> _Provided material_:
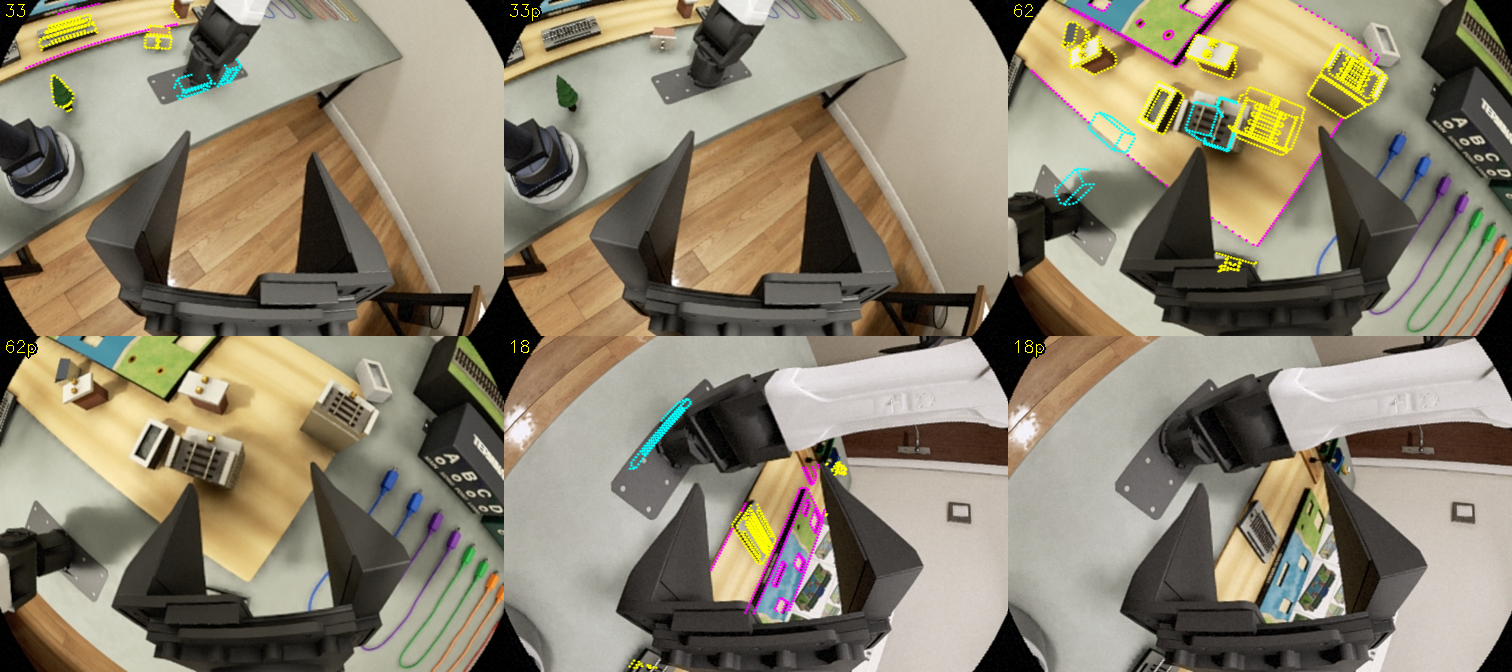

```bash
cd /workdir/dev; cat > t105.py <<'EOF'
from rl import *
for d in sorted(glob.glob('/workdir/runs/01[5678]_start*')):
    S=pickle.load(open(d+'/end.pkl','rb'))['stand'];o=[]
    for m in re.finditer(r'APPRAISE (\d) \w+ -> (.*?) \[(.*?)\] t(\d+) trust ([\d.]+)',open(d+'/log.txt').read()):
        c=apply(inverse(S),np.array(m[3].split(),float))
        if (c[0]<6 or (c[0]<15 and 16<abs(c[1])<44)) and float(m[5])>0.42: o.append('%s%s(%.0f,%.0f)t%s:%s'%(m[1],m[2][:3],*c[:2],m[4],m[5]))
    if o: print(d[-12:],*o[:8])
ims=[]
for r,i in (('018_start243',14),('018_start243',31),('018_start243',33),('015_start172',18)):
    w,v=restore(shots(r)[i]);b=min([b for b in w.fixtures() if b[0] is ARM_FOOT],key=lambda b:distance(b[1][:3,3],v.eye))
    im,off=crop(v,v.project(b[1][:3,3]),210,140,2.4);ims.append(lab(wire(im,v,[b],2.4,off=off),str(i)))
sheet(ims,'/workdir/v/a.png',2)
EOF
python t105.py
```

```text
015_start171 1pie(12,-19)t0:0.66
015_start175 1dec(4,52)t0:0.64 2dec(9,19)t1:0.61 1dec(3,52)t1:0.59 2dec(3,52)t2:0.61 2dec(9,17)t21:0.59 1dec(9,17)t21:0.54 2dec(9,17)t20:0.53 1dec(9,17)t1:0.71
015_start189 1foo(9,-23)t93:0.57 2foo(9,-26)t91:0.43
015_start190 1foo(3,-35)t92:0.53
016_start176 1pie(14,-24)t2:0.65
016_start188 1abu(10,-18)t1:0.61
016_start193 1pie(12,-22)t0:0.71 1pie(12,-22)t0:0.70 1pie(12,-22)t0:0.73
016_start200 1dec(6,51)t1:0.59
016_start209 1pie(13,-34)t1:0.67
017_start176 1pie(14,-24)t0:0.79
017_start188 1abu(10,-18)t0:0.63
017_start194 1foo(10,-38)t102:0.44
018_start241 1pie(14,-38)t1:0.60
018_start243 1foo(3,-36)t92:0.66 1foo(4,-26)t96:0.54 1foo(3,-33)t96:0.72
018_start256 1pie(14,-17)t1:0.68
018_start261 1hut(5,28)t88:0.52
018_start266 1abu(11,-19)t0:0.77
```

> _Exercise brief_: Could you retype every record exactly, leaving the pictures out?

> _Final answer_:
```bash
cd /workdir/dev; cat > t105.py <<'EOF'
from rl import *
for d in sorted(glob.glob('/workdir/runs/01[5678]_start*')):
    S=pickle.load(open(d+'/end.pkl','rb'))['stand'];o=[]
    for m in re.finditer(r'APPRAISE (\d) \w+ -> (.*?) \[(.*?)\] t(\d+) trust ([\d.]+)',open(d+'/log.txt').read()):
        c=apply(inverse(S),np.array(m[3].split(),float))
        if (c[0]<6 or (c[0]<15 and 16<abs(c[1])<44)) and float(m[5])>0.42: o.append('%s%s(%.0f,%.0f)t%s:%s'%(m[1],m[2][:3],*c[:2],m[4],m[5]))
    if o: print(d[-12:],*o[:8])
ims=[]
for r,i in (('018_start243',14),('018_start243',31),('018_start243',33),('015_start172',18)):
    w,v=restore(shots(r)[i]);b=min([b for b in w.fixtures() if b[0] is ARM_FOOT],key=lambda b:distance(b[1][:3,3],v.eye))
    im,off=crop(v,v.project(b[1][:3,3]),210,140,2.4);ims.append(lab(wire(im,v,[b],2.4,off=off),str(i)))
sheet(ims,'/workdir/v/a.png',2)
EOF
python t105.py
```

```text
015_start171 1pie(12,-19)t0:0.66
015_start175 1dec(4,52)t0:0.64 2dec(9,19)t1:0.61 1dec(3,52)t1:0.59 2dec(3,52)t2:0.61 2dec(9,17)t21:0.59 1dec(9,17)t21:0.54 2dec(9,17)t20:0.53 1dec(9,17)t1:0.71
015_start189 1foo(9,-23)t93:0.57 2foo(9,-26)t91:0.43
015_start190 1foo(3,-35)t92:0.53
016_start176 1pie(14,-24)t2:0.65
016_start188 1abu(10,-18)t1:0.61
016_start193 1pie(12,-22)t0:0.71 1pie(12,-22)t0:0.70 1pie(12,-22)t0:0.73
016_start200 1dec(6,51)t1:0.59
016_start209 1pie(13,-34)t1:0.67
017_start176 1pie(14,-24)t0:0.79
017_start188 1abu(10,-18)t0:0.63
017_start194 1foo(10,-38)t102:0.44
018_start241 1pie(14,-38)t1:0.60
018_start243 1foo(3,-36)t92:0.66 1foo(4,-26)t96:0.54 1foo(3,-33)t96:0.72
018_start256 1pie(14,-17)t1:0.68
018_start261 1hut(5,28)t88:0.52
018_start266 1abu(11,-19)t0:0.77
```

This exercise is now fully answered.